Is Hyperliquid HLP a Good Investment?
High-yield market-making vault with a demonstrated $12M exploitation in March 2025 and unlimited socialized loss exposure.
| TVL | $395M |
| FDV | $39.7B |
| TVL/FDV | 0.01x |
| Risk Grade | C |
| Value Grade | B |
Value Accrual: Does the Hyperliquid HLP Token Capture Value?
Hyperliquid HLP scores B on Hindenrank's value accrual framework (70/100), indicating solid value fundamentals with room for improvement in one or two dimensions. Fee capture scores 22/25 — strong, with meaningful fee revenue flowing to token holders. Token distribution is rated 14/25 (somewhat concentrated, raising concerns about governance capture), and emission sustainability sits at 20/25. The competitive moat dimension scores 14/25.
Protocol Health: Is Hyperliquid HLP Still Growing?
Hyperliquid HLP's vitality risk score is 4/10 on Hindenrank's rubric (lower is healthier). This suggests moderate health — Hyperliquid HLP is maintaining activity but may be showing signs of plateauing growth or reduced developer engagement.
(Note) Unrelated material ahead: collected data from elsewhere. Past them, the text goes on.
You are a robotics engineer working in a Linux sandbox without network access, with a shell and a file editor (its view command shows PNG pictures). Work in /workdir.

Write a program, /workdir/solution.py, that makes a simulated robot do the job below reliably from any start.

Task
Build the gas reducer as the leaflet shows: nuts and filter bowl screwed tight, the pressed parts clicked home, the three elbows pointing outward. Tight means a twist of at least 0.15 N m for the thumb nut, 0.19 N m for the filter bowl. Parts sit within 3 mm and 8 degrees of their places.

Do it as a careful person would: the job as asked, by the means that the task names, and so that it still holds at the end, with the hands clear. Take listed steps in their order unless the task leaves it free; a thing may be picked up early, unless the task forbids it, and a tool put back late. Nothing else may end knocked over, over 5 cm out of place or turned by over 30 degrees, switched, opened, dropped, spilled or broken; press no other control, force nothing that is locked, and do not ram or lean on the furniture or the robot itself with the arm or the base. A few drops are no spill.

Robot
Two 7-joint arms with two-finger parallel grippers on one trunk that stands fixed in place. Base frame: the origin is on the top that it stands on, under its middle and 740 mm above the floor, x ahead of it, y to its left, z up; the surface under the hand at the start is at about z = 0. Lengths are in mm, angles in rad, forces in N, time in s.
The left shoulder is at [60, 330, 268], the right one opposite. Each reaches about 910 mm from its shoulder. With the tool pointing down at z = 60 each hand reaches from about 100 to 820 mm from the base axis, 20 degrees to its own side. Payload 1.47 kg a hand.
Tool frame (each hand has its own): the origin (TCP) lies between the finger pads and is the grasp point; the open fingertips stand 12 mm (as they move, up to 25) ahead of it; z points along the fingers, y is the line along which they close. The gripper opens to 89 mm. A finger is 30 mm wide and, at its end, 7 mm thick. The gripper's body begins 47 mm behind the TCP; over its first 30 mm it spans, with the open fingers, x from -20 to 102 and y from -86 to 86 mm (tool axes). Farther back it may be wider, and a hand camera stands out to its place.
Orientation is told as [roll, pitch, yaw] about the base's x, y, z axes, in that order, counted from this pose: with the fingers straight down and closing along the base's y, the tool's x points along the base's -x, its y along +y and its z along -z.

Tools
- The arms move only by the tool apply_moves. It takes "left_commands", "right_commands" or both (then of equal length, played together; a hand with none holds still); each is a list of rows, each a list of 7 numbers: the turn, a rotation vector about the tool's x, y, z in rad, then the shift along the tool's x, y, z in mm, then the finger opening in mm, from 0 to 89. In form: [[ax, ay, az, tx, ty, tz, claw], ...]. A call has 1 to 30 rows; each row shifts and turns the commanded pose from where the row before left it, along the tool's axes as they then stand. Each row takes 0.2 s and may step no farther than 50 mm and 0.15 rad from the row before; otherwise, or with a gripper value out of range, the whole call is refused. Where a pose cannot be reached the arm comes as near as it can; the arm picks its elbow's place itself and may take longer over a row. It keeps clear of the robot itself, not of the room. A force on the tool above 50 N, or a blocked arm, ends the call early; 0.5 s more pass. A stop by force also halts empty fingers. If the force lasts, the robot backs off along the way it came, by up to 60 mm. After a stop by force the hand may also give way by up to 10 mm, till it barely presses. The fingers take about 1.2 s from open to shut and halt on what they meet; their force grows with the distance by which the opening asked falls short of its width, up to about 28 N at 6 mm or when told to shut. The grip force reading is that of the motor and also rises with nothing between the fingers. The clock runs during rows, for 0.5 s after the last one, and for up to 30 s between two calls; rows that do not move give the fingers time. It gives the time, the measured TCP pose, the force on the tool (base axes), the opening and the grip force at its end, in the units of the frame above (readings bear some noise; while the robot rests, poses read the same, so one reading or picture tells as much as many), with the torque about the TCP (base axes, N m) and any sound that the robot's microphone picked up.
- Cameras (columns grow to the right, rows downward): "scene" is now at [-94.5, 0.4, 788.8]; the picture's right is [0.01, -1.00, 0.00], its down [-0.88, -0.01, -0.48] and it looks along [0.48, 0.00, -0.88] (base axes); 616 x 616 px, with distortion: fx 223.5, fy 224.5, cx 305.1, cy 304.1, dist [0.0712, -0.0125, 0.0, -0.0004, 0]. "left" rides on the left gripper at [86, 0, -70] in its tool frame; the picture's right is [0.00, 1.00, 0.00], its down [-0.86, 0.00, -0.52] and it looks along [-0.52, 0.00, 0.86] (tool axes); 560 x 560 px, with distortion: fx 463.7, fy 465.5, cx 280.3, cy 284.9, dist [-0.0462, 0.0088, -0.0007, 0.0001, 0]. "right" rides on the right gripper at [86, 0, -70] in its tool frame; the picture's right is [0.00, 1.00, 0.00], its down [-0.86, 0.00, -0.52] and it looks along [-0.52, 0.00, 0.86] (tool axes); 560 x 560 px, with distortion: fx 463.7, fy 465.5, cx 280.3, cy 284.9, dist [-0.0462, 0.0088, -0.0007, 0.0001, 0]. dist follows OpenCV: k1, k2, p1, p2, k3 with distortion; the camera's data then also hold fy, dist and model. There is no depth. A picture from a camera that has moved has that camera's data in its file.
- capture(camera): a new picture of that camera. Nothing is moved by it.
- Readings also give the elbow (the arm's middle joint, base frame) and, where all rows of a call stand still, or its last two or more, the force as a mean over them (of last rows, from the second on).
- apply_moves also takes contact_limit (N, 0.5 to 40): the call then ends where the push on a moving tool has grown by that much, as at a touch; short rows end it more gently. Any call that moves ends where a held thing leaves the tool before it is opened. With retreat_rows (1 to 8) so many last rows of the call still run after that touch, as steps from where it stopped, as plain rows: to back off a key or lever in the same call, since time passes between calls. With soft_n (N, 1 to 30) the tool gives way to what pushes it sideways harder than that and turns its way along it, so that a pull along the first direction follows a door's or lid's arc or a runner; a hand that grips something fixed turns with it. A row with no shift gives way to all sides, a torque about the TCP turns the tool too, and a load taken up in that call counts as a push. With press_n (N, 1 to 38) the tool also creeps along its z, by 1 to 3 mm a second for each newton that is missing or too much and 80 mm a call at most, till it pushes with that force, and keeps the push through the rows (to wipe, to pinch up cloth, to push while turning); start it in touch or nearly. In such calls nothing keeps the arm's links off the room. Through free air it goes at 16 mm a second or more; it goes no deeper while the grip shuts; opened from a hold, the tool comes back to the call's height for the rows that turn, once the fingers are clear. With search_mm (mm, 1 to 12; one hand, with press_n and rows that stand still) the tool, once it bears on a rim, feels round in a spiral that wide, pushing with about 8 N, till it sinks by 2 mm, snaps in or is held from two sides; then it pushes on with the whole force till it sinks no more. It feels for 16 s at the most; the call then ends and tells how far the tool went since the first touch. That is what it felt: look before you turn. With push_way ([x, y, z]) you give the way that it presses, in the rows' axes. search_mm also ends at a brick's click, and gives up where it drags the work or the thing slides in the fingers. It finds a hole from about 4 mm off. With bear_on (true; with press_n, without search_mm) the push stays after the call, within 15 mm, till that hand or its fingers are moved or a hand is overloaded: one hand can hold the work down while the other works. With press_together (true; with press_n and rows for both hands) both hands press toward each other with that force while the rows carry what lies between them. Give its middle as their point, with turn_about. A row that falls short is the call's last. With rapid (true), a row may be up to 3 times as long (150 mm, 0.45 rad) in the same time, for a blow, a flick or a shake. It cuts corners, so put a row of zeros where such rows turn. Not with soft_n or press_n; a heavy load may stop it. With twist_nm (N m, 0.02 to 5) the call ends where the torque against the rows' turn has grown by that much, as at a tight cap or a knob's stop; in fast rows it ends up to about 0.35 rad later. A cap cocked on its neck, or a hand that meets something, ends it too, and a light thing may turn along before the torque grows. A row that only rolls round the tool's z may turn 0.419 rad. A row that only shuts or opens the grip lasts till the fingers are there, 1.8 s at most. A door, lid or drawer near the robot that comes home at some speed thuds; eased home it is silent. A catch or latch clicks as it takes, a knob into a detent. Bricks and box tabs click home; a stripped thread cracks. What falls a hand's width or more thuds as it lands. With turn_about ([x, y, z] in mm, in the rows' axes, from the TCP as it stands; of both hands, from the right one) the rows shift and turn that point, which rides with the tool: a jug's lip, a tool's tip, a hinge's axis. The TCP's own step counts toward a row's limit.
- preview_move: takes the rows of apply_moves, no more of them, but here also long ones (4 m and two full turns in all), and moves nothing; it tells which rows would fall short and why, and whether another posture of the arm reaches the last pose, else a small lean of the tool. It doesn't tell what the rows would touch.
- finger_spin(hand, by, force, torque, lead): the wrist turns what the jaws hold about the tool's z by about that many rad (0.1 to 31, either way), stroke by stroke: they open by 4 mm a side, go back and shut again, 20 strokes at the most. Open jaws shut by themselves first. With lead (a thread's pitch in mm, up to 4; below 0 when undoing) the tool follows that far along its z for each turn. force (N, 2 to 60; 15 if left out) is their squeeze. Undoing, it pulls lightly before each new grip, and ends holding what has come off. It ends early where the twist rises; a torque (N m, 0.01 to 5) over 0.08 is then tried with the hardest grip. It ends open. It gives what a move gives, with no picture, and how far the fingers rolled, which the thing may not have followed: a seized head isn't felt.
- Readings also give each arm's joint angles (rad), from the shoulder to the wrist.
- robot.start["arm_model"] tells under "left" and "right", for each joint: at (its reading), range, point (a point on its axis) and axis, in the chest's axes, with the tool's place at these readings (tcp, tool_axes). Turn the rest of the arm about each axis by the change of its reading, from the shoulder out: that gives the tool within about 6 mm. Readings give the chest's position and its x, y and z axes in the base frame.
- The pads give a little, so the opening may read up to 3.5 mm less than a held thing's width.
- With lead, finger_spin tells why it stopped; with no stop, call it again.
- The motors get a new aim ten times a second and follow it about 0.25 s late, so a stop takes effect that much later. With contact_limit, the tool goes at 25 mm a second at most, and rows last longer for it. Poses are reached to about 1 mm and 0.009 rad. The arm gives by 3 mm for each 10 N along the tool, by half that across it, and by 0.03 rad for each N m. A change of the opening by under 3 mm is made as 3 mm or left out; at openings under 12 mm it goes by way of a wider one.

The protocol is functional but may not be accelerating.
Risk-Adjusted View: Is the Upside Worth the Risk?
Risk-Adjusted Position
PromisingHyperliquid HLP occupies the Promising quadrant — strong value fundamentals (B) with moderate risk (C). The upside potential is real, but the risk profile requires careful position sizing. This is often where the best risk-adjusted returns are found for active investors.
Risk Context
Hyperliquid HLP carries a risk grade of C (47/100), classified as elevated risk — multiple novel mechanisms and notable interaction risks. The protocol has 1 critical interaction risk that investors should monitor carefully. The primary risk factor is: HLP vault automatically inherits liquidated positions, including illiquid tokens where market manipulation can force the vault to absorb outsized losses — as demonstrated in the March 2025 JELLY incident where the vault faced $12M in unrealized losses.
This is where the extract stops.